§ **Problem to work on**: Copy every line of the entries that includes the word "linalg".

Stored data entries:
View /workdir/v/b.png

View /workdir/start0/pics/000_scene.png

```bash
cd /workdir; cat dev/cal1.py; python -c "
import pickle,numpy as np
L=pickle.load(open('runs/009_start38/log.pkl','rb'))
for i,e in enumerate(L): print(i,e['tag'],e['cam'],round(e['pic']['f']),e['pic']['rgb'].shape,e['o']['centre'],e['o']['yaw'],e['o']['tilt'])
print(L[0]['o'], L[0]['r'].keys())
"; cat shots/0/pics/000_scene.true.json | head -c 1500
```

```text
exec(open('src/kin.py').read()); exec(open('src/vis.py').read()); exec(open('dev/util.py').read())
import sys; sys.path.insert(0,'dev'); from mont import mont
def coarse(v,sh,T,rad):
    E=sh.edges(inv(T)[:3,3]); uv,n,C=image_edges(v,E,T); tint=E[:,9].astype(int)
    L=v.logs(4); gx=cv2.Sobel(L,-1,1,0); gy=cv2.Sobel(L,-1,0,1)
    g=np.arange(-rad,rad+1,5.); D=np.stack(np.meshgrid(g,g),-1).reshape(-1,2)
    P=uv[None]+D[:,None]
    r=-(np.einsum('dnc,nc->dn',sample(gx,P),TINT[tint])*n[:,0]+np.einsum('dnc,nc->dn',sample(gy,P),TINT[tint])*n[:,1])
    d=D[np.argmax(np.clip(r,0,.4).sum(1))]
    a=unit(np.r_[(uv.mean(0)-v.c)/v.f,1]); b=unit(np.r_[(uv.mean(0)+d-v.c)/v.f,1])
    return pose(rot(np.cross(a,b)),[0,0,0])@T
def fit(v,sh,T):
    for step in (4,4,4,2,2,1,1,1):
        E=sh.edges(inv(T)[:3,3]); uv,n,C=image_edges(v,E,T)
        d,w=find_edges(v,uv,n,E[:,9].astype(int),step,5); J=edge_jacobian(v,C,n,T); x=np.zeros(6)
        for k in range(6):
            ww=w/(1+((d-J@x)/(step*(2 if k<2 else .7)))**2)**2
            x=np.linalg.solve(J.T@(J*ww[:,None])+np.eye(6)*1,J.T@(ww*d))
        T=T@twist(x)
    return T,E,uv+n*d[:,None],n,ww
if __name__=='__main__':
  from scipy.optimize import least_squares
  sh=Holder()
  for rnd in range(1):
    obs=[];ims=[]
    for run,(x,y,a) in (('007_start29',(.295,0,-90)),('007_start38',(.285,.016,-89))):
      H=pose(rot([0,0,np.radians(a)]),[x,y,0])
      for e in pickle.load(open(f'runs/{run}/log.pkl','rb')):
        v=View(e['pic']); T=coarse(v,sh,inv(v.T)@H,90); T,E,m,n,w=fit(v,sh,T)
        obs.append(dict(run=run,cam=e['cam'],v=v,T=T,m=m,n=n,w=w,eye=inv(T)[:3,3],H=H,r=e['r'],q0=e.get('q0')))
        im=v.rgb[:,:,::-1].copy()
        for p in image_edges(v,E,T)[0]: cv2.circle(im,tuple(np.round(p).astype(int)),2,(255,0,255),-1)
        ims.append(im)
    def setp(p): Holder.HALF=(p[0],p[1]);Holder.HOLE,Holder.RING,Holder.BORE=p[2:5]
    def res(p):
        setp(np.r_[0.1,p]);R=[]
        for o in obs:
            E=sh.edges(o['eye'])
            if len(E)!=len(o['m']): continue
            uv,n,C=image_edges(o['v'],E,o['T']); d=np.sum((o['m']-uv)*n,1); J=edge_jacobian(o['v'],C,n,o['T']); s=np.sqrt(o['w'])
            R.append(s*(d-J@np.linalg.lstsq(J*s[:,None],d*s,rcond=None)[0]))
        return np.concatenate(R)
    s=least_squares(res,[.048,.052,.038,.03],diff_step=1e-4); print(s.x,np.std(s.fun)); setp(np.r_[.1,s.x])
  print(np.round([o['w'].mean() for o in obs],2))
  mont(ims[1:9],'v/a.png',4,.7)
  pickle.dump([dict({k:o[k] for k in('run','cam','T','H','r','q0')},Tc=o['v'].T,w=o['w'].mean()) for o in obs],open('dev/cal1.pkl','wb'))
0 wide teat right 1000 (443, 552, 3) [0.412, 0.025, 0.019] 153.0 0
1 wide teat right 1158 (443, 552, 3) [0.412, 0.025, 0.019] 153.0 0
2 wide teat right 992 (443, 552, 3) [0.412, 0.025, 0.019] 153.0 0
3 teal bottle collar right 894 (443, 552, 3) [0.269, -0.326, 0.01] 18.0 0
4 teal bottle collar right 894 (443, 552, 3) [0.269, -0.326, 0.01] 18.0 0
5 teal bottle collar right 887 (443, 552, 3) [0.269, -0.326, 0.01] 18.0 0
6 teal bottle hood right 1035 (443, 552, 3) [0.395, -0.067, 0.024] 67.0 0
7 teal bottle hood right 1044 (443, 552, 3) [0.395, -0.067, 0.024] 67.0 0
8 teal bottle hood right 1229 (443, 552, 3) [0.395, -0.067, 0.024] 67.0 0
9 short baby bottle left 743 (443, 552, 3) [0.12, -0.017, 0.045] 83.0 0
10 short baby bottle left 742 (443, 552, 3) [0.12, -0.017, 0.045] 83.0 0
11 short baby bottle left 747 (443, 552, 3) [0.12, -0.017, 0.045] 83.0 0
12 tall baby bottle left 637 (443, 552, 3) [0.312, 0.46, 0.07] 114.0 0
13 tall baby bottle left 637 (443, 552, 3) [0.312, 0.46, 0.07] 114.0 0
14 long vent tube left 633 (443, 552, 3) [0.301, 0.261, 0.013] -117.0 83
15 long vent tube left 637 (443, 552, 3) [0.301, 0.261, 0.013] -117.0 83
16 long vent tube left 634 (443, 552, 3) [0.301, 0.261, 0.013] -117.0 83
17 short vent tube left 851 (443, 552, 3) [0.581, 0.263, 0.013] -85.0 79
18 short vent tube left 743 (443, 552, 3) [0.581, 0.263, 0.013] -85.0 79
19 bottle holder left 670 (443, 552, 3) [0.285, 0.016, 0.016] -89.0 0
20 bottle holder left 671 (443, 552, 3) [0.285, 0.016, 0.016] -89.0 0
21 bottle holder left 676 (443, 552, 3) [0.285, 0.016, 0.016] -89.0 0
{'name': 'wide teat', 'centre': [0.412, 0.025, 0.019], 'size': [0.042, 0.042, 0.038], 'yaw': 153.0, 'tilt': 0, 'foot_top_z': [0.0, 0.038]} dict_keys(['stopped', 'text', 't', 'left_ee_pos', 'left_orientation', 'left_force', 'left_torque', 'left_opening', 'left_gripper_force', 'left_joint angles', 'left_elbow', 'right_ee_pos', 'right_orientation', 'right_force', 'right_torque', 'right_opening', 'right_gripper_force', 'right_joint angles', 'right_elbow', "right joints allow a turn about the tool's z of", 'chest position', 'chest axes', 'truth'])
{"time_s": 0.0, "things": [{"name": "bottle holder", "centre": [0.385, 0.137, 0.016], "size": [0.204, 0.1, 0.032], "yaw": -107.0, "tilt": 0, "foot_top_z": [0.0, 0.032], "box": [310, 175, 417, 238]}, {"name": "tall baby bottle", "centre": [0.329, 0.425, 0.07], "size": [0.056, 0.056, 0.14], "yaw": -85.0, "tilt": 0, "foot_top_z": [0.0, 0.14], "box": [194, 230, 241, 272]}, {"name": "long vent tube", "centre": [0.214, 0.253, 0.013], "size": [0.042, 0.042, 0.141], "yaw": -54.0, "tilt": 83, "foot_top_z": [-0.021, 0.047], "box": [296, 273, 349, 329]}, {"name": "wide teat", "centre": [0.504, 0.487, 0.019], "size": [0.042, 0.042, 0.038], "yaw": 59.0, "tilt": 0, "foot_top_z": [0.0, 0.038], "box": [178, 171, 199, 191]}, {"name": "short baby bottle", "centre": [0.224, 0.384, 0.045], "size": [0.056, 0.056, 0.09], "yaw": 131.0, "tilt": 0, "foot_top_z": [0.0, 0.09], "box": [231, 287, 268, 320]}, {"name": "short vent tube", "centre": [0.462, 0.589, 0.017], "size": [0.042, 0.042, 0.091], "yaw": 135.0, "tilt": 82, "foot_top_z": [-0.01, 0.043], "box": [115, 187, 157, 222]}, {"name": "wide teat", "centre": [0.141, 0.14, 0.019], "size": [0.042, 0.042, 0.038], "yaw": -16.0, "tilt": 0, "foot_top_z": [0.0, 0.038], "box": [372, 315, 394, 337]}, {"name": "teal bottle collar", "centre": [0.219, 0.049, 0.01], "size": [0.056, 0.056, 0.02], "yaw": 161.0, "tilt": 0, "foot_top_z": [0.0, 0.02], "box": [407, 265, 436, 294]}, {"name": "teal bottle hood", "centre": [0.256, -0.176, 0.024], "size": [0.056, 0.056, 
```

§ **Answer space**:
            x=np.linalg.solve(J.T@(J*ww[:,None])+np.eye(6)*1,J.T@(ww*d))
            R.append(s*(d-J@np.linalg.lstsq(J*s[:,None],d*s,rcond=None)[0]))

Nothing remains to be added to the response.